Diseases and Disorders of the Cardiovascular System

  • Anemia: the blood doesn't have enough red blood cells or hemoglobin to carry an adequate amount of oxygen to the body's cells.
  • Aneurysm: a ballooned, weakened arterial wall.
  • Arrhythmias: abnormal heart rhythms.
  • Carditis: inflammation of the heart.
  • Endocarditis: Inflammation of the innermost lining of the heart.
  • Myocarditis: Inflammation of the muscular layer of the heart.
  • Pericarditis: Inflammation of the membranes that surround the heart (pericardium).

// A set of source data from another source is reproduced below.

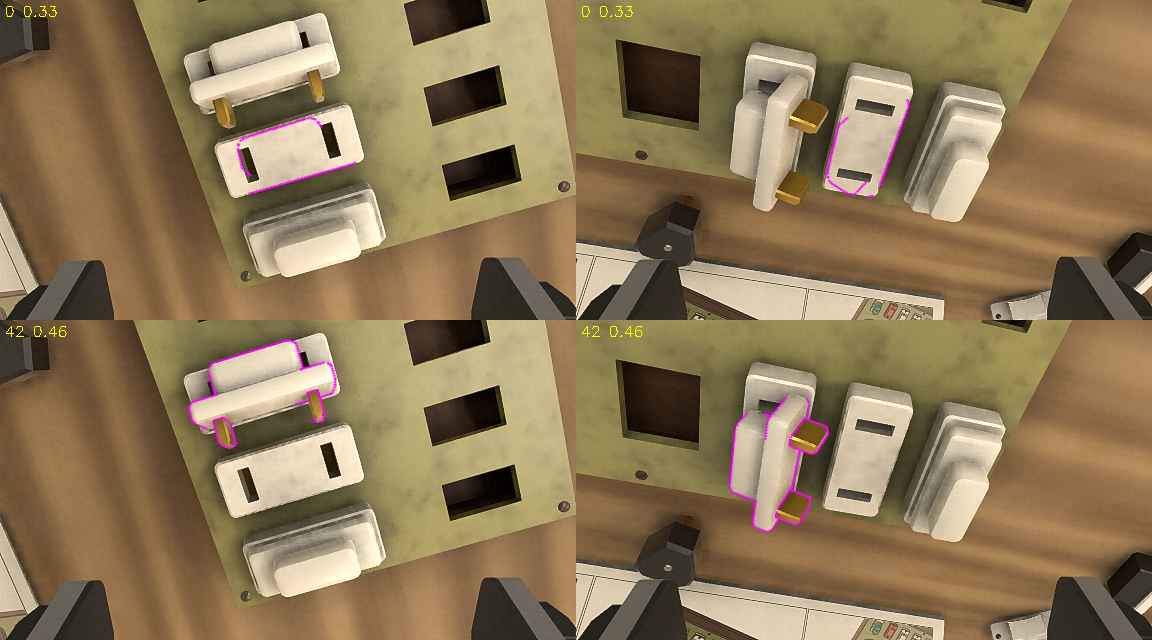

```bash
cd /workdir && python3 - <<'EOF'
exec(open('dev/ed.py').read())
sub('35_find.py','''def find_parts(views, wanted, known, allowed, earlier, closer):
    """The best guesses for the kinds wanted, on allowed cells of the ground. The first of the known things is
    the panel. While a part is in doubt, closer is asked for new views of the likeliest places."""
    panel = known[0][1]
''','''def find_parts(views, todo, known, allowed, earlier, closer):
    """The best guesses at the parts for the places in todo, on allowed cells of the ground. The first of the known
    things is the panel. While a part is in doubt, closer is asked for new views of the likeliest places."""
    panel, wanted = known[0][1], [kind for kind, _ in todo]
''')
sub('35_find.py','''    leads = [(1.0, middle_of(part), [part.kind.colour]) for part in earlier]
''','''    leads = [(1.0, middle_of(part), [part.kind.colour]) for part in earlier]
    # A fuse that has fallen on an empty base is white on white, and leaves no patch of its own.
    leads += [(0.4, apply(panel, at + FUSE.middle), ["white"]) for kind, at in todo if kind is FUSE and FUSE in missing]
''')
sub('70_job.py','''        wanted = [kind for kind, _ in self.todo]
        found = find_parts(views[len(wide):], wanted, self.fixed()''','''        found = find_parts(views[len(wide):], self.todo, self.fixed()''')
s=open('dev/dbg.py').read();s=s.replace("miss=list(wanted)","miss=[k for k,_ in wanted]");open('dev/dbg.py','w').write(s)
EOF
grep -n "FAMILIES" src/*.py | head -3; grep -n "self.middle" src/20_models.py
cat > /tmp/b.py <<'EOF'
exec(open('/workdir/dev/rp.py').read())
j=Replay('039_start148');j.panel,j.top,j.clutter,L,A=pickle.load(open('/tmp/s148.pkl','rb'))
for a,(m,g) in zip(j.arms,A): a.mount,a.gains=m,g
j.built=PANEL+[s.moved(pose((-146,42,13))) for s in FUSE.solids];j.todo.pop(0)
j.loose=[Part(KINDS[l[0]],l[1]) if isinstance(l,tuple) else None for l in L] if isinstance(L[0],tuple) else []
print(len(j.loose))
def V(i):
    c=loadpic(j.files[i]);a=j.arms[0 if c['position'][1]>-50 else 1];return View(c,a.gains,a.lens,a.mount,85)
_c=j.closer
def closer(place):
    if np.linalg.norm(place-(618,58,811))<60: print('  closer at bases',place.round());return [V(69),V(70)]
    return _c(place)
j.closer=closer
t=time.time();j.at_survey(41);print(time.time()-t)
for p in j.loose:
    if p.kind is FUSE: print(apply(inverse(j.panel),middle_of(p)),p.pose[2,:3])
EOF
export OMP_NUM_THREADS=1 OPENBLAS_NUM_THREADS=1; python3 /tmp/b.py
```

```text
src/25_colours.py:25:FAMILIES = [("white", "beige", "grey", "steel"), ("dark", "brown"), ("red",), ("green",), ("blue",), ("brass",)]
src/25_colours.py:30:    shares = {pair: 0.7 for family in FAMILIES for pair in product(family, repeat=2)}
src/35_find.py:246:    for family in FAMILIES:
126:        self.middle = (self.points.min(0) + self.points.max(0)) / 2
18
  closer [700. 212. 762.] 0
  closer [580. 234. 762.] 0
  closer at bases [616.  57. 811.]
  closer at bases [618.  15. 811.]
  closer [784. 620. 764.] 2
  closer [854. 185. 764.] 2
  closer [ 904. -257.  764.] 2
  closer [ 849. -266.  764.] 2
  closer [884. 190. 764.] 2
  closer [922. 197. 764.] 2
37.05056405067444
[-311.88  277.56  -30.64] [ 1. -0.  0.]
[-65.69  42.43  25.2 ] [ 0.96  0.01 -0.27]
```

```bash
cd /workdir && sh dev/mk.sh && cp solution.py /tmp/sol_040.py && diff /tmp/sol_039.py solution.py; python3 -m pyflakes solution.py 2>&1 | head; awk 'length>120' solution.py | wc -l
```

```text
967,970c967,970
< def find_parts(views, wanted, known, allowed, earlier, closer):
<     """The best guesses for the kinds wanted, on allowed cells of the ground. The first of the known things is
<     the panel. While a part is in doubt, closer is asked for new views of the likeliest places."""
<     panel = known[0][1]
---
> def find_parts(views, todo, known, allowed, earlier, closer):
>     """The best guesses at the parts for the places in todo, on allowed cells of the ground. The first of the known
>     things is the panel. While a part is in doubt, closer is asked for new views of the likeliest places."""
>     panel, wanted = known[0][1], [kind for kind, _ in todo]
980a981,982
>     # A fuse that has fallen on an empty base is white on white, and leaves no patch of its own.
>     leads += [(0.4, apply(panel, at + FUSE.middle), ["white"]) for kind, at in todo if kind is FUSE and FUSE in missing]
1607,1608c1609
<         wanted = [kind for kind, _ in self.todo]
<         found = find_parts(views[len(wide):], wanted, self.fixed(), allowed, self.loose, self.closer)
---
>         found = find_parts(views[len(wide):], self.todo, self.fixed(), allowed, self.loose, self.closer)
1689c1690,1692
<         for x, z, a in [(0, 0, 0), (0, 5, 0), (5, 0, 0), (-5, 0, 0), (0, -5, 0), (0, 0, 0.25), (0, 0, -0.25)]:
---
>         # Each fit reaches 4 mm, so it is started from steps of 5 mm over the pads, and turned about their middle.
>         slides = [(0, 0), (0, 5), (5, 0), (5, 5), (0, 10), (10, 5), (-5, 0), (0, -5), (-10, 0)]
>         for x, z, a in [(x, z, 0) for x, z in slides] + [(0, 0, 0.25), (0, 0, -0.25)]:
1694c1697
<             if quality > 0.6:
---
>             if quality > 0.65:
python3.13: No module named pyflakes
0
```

  • Congestive Heart Failure: Weakening of the heart over time, heart unable to pump enough blood to meet body's needs
  • Coronary Artery Disease (CAD): Atherosclerosis; narrowing of coronary arteries caused by hardening of the fatty plaque deposits within the arteries
  • Hypertension: High blood pressure; consistent resting blood pressure equal to or greater than 140/90 mm Hg.
  • Leukemia: bone marrow produces a large number of abnormal WBCS.
  • Murmurs: abnormal heart sounds.
  • Myocardial Infarction: Heart attack; damage to cardiac muscle due to a lack of blood supply
  • Sickle Cell Anemia: abnormal hemoglobin causes RBCs to change to a sickle shape; abnormal cells stick in capillaries.
  • Thalassemia: inherited form of anemia; defective hemoglobin chain causes small, pale, and short-lived RBCs.
  • Thrombophlebitis: blood clots and inflammation develops in a vein.
  • Varicose Veins: twisted, dilated veins.